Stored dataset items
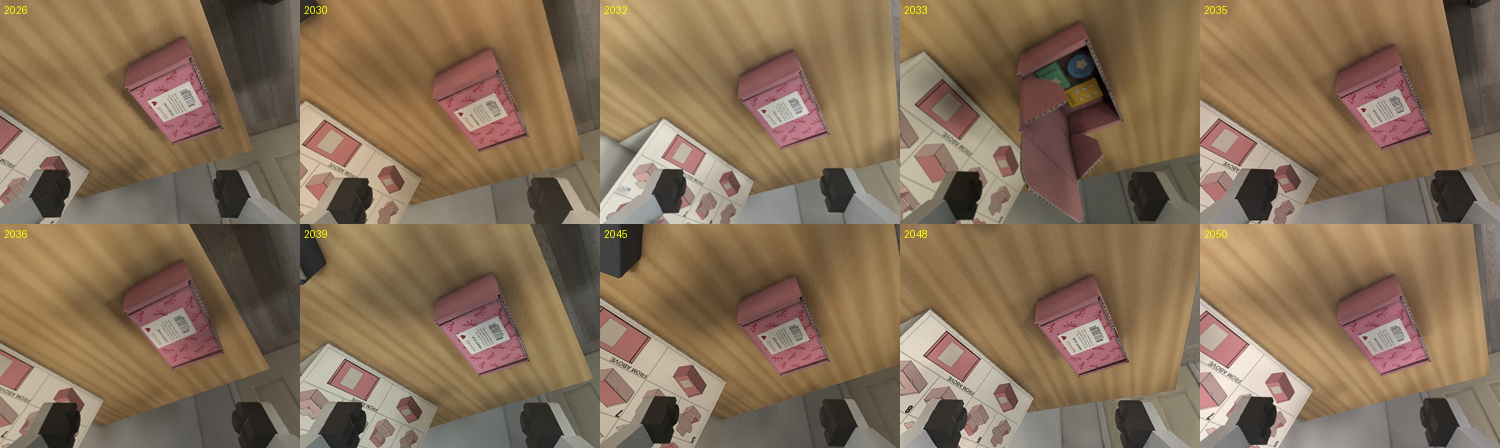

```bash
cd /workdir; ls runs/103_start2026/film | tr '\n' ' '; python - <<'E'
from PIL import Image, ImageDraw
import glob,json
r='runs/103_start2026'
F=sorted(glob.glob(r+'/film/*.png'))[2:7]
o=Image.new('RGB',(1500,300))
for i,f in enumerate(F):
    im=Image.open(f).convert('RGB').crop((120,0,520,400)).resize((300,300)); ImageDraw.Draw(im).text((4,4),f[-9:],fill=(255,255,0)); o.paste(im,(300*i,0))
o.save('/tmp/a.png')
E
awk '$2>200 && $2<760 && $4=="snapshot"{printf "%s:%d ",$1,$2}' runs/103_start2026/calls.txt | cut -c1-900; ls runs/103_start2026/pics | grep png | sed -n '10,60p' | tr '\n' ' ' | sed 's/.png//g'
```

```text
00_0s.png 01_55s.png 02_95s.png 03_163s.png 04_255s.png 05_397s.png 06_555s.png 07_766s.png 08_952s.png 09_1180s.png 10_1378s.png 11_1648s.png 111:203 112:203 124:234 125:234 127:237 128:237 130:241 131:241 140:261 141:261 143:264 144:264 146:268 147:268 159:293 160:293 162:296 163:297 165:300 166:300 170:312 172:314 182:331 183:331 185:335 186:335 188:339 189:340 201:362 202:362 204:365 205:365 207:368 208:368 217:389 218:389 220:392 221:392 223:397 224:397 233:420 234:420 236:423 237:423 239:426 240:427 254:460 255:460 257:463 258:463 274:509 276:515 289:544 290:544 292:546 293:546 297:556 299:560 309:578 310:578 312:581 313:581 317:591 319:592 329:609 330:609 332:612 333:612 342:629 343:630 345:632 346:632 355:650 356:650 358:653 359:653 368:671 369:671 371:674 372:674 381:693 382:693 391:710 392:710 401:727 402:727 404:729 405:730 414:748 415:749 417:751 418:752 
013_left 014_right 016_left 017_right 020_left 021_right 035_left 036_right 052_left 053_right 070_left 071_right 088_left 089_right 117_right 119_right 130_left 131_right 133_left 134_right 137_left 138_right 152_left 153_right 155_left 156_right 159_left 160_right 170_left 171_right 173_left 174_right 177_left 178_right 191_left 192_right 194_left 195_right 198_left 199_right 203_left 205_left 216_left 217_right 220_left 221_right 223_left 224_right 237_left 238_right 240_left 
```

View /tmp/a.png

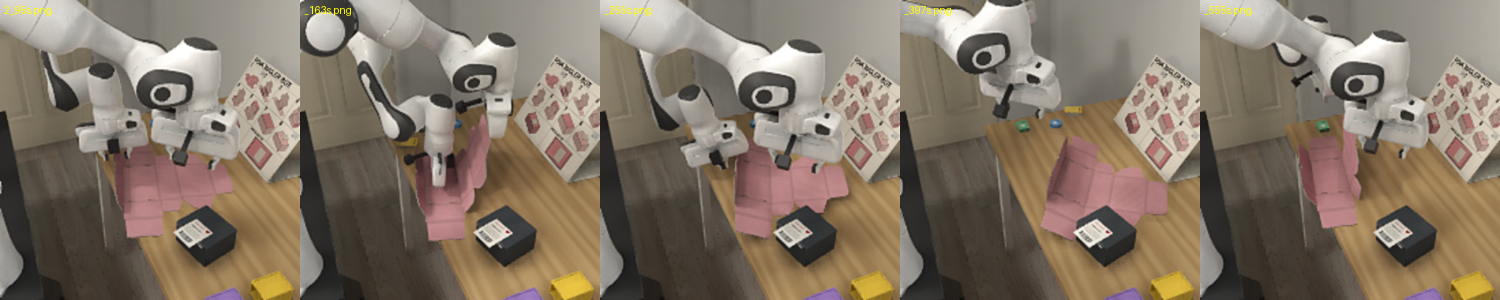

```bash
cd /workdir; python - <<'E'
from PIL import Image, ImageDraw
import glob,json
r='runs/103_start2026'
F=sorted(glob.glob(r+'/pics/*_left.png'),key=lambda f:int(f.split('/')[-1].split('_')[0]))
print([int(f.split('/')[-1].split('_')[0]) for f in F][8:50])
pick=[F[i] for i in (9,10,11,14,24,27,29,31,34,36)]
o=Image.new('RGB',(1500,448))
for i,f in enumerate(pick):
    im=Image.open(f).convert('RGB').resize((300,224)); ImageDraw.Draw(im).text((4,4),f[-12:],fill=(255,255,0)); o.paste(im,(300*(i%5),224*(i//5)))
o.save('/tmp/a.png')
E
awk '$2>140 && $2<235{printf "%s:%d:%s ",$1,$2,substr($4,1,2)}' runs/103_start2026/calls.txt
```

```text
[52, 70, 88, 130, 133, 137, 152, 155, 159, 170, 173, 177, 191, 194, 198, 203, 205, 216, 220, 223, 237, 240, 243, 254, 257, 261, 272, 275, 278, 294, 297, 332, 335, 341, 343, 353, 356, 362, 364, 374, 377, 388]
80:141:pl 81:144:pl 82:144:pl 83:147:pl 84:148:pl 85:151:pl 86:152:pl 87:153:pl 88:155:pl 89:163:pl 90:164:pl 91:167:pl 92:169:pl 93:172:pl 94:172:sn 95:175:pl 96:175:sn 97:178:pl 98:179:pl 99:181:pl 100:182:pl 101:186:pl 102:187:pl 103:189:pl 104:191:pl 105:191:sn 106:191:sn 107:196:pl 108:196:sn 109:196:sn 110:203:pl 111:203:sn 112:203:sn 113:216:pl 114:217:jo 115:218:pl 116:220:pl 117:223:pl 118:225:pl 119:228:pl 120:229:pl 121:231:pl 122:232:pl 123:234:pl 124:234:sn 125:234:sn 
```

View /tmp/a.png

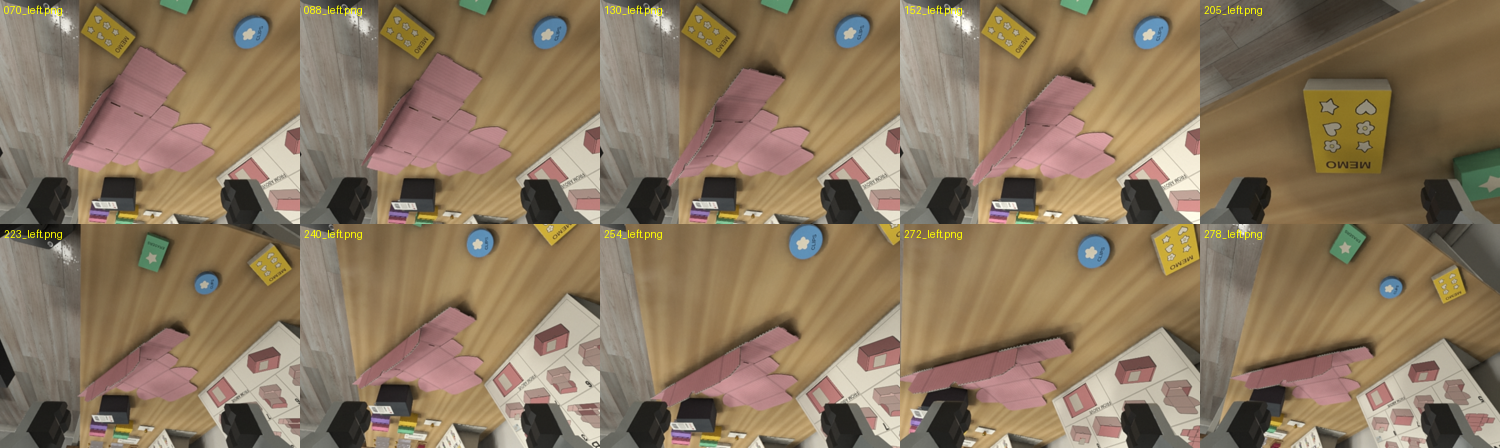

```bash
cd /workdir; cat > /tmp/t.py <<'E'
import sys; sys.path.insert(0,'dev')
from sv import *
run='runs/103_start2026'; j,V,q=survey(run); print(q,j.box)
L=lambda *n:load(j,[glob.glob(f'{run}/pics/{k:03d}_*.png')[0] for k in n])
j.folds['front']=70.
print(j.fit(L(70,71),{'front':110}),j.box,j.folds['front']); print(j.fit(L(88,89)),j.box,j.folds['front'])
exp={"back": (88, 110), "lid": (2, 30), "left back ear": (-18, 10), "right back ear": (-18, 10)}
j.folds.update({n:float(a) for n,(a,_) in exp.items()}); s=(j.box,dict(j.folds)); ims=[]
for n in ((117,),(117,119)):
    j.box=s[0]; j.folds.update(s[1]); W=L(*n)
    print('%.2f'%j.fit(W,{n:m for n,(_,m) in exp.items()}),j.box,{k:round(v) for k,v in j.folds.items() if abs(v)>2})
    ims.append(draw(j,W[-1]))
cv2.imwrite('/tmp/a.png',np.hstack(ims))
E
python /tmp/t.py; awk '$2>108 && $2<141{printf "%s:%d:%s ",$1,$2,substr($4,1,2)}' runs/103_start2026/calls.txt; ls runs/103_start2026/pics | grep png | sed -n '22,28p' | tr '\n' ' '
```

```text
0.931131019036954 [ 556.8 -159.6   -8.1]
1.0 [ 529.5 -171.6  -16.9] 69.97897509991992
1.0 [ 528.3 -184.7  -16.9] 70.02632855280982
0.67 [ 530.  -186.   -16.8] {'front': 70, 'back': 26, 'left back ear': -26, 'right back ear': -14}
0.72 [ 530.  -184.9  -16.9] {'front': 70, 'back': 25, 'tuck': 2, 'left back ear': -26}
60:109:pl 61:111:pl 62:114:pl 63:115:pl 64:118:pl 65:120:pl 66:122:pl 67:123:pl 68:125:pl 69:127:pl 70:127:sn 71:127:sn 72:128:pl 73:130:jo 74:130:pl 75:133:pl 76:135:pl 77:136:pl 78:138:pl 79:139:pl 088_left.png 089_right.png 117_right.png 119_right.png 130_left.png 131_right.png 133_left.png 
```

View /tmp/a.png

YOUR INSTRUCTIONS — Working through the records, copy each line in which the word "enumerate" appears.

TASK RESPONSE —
for i,f in enumerate(F):
for i,f in enumerate(pick):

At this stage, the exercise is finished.